As a young fellow, this biogeographic divide enabled an idea to crystallise in my mind. If I could grasp the geological, climatic or floristic affiliations of species, I could always find them. Little Whip Snake? West of the river, on cracking clay soils under exfoliating basalt. Weasel Skink? Rotting leaf litter or timber in damp gullies east of the river. Jacky Dragon? Cassinia and Acacia dominated heathlands on the steeper banks of the Gorge, where protruding mudstone reefs dominate. These were rules, as good as the laws of thermodynamics – learn them, and you have each species pegged.

But what if you don’t? What if these rules can change? What if much of what you have learnt about a species can go out the window in a metaphoric blink of the eye? Welcome to the concept of the ‘dynamic niche’, where biotic shifts can drastically reshape the distribution, habitat affiliations, demography and even evolutionary trajectory of species.

Over recent decades, amphibian ecologists have been confronted with rapid niche shifts of this kind. The driver has been the emergence and spread of the pandemic lineage of chytrid fungus. The headline grabbing impacts of this pathogen have been wholesale extinction events and drastic population declines. But another, more subtle phenomenon has also emerged – changes in the ecology of many frogs, some of which now appear quite irreversible. Our most recent paper, led by Ben Scheele, is an attempt to describe these shifts, to synthesise the patterns therein, and to guide conservation responses for species that appear permanently changed by their interactions with this pathogen.
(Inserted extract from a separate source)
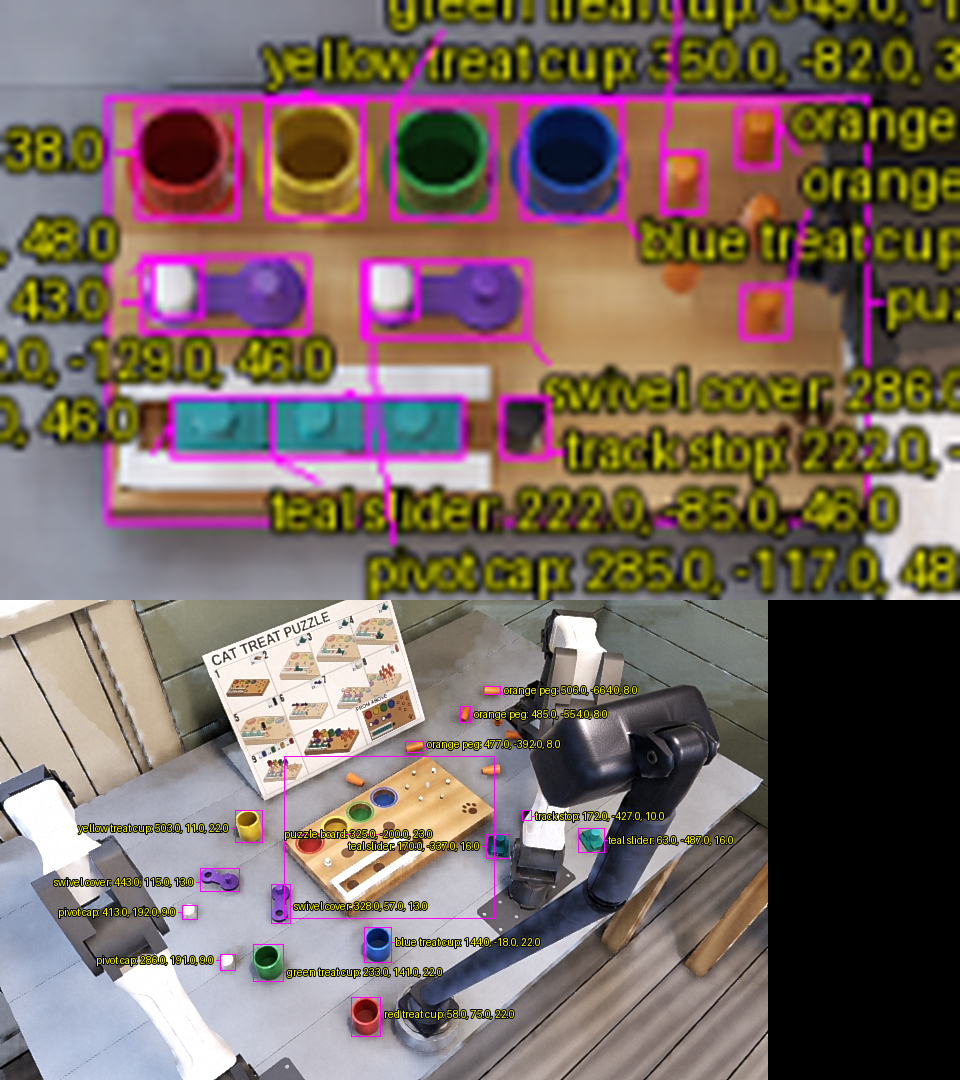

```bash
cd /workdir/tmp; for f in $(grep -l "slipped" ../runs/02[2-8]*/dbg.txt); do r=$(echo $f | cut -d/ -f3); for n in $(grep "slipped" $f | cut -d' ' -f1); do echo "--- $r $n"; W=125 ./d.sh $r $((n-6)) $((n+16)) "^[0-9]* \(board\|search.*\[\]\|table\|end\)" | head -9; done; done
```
Two frog species from Australia’s south-east are useful exemplars. The first is my beloved Growling Grass Frog, a species that was both abundant and widespread prior to the arrival of chytrid to Australia’s east coast in the late 1970s. Through the 1980s and 1990s, the species experienced drastic population declines, collapsing out of the areas that were environmentally most suitable for the pathogen – colder and/or wetter parts of the range, such as higher-elevations, frost-ridden plains and wetter foothills (see figure below). Habitat affiliations of the frog also appear to have narrowed, to wetlands that are relatively warm and/or slightly salt-affected (conditions in which the pathogenicity and virulence of chytrid is reduced). No longer can they persist in the cooler, fresher sites in which they once thrived, nor those that dry out with any frequency. The Growling Grass Frog we know today is a different beast to the frog we knew prior to 1978.

Picture1

Changes in the distribution and realised niche of the Growling Grass Frog due to chytrid. The map shows records of the species up to 1980 (orange) and subsequent to 2000 (green), broadly representing the pre- and post-chytrid distribution. The plots show the change in the elevational and thermal niche of the species, resulting from its distributional contraction.  Figure 2 from Scheele et al. (2019), Biological Conservation 236, 52-59. © Elsevier.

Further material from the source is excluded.